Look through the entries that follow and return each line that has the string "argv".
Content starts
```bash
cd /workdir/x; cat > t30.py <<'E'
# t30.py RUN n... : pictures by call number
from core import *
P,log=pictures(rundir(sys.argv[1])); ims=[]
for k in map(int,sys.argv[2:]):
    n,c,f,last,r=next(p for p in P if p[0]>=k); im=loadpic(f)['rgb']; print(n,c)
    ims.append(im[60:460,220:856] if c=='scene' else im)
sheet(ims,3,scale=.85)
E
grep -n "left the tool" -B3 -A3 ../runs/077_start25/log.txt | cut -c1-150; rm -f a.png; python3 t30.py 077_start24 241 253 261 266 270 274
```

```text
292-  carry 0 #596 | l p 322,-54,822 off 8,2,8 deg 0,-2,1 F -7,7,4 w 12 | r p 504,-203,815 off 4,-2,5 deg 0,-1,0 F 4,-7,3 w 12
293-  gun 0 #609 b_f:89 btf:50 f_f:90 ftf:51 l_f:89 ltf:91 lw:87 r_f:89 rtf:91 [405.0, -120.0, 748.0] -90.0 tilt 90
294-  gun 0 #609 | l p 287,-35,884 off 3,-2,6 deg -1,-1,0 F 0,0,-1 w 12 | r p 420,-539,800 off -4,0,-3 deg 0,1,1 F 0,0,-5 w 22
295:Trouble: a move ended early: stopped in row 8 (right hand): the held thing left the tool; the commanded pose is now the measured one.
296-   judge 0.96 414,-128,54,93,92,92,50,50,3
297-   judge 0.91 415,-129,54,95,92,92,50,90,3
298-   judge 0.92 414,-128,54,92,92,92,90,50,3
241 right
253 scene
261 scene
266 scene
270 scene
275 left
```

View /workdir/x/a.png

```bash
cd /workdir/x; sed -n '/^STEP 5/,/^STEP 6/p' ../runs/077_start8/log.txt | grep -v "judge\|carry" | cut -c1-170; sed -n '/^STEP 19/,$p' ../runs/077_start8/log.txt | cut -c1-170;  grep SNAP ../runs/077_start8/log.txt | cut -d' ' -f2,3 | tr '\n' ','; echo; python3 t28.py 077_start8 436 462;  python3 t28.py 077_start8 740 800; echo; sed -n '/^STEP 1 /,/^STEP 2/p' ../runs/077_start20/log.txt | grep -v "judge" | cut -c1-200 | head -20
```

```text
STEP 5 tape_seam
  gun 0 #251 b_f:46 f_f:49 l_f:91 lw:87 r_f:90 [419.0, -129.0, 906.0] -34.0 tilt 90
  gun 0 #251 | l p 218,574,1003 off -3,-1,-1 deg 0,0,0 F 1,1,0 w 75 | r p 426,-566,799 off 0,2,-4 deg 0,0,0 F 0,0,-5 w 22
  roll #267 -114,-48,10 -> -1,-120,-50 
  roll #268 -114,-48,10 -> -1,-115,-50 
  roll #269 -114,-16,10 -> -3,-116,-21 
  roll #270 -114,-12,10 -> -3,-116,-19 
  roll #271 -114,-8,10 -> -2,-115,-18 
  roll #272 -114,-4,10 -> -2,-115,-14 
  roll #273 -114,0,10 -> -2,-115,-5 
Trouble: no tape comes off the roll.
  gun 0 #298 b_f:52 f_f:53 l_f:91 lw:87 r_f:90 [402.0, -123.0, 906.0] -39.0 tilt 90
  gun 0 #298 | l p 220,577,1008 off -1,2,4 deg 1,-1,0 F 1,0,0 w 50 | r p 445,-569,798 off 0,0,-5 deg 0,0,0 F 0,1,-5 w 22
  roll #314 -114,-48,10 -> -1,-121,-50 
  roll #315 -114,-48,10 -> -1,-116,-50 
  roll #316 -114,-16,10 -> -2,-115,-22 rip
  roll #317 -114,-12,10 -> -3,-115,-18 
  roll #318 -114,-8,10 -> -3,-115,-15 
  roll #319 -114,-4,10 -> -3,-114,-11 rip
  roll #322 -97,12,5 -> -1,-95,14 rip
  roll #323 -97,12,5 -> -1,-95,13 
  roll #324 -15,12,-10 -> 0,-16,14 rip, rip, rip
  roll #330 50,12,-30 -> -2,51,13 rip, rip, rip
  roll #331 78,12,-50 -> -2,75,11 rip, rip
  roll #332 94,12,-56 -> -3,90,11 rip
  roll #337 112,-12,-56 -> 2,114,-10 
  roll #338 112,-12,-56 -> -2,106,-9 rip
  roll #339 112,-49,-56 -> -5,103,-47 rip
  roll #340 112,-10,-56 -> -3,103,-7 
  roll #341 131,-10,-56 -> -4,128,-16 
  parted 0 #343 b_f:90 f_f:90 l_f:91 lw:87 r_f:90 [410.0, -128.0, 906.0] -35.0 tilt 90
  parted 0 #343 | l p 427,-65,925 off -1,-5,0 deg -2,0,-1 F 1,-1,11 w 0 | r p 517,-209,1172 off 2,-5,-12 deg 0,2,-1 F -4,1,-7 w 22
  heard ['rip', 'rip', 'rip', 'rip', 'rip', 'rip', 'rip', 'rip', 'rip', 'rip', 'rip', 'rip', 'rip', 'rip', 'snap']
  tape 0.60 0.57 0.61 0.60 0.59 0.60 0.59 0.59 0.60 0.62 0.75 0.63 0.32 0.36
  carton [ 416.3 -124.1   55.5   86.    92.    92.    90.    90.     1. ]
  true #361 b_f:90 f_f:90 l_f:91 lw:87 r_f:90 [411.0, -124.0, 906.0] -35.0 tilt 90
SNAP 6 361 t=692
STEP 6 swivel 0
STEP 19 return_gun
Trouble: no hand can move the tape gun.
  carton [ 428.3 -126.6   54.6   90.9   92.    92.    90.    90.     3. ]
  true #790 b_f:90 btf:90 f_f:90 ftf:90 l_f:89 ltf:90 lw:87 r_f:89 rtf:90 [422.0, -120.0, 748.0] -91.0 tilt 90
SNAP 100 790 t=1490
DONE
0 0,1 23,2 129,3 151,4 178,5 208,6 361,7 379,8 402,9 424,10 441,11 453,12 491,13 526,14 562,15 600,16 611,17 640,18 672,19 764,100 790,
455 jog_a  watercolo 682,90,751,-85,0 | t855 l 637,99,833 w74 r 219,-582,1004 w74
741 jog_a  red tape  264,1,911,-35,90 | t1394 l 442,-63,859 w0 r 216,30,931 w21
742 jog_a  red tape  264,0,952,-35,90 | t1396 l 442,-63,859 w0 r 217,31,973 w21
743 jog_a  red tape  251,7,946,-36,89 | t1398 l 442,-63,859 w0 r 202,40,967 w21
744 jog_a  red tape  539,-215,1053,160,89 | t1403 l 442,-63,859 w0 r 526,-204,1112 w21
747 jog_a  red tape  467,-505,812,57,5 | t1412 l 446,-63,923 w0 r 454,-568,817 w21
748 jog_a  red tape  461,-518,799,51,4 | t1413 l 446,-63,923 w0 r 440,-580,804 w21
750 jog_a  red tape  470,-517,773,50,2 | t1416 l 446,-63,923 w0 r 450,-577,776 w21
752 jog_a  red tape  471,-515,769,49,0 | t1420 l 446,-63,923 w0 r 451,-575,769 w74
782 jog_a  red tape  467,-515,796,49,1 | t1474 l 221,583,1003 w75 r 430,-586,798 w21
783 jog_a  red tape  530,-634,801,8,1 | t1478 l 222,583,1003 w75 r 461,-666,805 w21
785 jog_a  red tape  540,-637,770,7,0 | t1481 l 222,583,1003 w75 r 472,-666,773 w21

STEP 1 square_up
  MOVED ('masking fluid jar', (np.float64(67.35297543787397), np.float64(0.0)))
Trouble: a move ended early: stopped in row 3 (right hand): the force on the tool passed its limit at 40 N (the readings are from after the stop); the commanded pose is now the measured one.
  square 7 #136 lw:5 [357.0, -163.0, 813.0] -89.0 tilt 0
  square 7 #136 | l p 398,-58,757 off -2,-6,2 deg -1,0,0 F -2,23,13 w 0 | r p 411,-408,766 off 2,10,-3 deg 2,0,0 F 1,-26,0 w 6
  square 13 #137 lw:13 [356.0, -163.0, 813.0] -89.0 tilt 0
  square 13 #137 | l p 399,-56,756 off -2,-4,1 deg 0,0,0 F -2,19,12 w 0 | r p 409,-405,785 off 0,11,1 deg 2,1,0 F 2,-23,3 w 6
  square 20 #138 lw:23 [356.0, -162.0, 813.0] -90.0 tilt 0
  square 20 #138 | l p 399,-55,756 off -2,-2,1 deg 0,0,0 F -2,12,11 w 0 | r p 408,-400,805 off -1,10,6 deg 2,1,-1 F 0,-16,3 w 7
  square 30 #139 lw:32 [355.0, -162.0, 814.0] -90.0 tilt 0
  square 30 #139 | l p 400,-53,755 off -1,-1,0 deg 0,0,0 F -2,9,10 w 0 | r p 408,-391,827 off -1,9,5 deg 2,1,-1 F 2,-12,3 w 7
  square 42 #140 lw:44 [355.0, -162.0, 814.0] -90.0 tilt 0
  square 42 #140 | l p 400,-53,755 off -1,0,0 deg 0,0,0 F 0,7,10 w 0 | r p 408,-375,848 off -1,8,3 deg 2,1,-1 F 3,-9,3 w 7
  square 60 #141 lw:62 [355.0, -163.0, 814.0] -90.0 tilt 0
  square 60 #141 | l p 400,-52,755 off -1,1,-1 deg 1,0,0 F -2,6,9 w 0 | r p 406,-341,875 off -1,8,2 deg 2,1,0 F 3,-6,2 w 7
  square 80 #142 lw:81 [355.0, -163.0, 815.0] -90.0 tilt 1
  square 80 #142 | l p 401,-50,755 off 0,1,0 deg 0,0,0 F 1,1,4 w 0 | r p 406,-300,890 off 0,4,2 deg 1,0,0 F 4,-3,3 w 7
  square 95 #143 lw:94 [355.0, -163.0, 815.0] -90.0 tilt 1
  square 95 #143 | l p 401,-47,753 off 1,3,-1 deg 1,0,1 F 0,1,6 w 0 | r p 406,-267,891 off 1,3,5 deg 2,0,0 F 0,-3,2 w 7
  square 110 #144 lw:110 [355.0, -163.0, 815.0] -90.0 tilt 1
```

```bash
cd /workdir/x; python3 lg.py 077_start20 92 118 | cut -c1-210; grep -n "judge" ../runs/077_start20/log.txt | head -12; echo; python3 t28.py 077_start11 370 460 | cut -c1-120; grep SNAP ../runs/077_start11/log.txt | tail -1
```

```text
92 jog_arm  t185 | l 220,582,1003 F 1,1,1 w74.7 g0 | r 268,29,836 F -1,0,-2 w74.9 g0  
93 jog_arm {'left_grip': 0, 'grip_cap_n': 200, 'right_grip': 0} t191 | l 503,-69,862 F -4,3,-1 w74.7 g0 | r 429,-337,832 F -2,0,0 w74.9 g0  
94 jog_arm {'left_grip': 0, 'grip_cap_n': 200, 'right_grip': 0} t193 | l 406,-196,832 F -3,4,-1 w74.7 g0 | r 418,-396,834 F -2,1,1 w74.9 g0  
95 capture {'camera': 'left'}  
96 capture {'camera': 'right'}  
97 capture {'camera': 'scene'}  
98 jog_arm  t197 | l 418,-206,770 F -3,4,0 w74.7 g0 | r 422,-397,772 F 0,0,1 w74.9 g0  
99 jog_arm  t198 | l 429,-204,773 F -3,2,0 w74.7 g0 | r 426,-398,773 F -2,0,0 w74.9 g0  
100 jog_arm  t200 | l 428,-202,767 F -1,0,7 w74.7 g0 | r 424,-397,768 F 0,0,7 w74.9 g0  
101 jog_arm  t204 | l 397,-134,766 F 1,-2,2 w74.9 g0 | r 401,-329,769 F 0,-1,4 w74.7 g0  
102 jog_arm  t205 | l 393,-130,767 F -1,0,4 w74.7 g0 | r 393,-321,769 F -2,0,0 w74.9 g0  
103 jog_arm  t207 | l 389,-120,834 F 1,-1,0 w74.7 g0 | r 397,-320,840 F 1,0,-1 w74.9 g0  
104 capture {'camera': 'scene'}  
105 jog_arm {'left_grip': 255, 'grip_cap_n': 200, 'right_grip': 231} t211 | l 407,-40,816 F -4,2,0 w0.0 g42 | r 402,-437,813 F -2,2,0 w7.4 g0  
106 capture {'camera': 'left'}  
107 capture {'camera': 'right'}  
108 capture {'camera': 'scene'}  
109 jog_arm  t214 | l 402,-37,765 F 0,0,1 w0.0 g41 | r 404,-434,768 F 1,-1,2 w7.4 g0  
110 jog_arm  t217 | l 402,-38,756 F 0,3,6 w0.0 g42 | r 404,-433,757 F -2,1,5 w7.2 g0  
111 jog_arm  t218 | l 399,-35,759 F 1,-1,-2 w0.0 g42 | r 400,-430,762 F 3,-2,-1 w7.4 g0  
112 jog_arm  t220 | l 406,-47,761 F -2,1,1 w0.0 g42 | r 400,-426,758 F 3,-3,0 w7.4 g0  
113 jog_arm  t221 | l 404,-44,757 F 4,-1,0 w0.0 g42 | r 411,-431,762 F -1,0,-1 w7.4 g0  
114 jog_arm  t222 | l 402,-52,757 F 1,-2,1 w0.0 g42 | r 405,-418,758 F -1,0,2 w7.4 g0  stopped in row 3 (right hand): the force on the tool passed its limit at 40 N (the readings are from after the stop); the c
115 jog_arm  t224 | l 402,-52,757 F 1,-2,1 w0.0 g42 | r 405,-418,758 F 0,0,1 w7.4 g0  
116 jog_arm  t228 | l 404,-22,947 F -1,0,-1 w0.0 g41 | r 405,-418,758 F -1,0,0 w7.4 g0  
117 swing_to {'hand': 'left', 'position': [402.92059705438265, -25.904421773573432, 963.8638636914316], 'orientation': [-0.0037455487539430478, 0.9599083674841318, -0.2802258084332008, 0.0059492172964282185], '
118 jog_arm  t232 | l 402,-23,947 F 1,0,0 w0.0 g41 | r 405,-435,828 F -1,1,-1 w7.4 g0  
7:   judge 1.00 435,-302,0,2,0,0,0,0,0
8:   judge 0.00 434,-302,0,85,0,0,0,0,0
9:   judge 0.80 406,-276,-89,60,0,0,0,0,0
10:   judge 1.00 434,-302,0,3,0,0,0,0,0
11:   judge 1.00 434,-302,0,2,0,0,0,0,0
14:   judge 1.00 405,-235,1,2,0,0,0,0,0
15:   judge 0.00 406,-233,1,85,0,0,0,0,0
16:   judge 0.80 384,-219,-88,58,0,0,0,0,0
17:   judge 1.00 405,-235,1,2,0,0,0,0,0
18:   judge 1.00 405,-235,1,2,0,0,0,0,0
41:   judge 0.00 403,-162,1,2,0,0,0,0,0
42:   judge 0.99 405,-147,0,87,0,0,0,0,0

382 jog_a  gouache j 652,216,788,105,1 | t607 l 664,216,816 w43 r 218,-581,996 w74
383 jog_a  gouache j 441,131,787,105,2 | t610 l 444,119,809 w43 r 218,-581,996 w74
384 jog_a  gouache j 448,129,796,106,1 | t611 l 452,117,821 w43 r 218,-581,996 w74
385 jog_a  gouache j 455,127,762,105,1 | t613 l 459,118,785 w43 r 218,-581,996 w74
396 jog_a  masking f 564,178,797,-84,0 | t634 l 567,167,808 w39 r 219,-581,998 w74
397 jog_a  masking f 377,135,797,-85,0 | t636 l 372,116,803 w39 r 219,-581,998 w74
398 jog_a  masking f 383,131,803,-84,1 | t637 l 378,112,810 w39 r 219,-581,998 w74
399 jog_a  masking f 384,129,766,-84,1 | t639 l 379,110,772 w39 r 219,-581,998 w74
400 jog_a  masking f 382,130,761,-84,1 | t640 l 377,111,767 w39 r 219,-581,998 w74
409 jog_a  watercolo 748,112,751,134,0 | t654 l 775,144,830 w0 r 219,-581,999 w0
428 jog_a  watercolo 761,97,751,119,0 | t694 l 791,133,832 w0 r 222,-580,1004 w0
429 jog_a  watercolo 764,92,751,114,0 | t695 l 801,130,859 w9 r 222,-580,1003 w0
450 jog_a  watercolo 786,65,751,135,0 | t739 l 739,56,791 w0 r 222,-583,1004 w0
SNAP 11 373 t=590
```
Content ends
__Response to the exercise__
P,log=pictures(rundir(sys.argv[1])); ims=[]
for k in map(int,sys.argv[2:]):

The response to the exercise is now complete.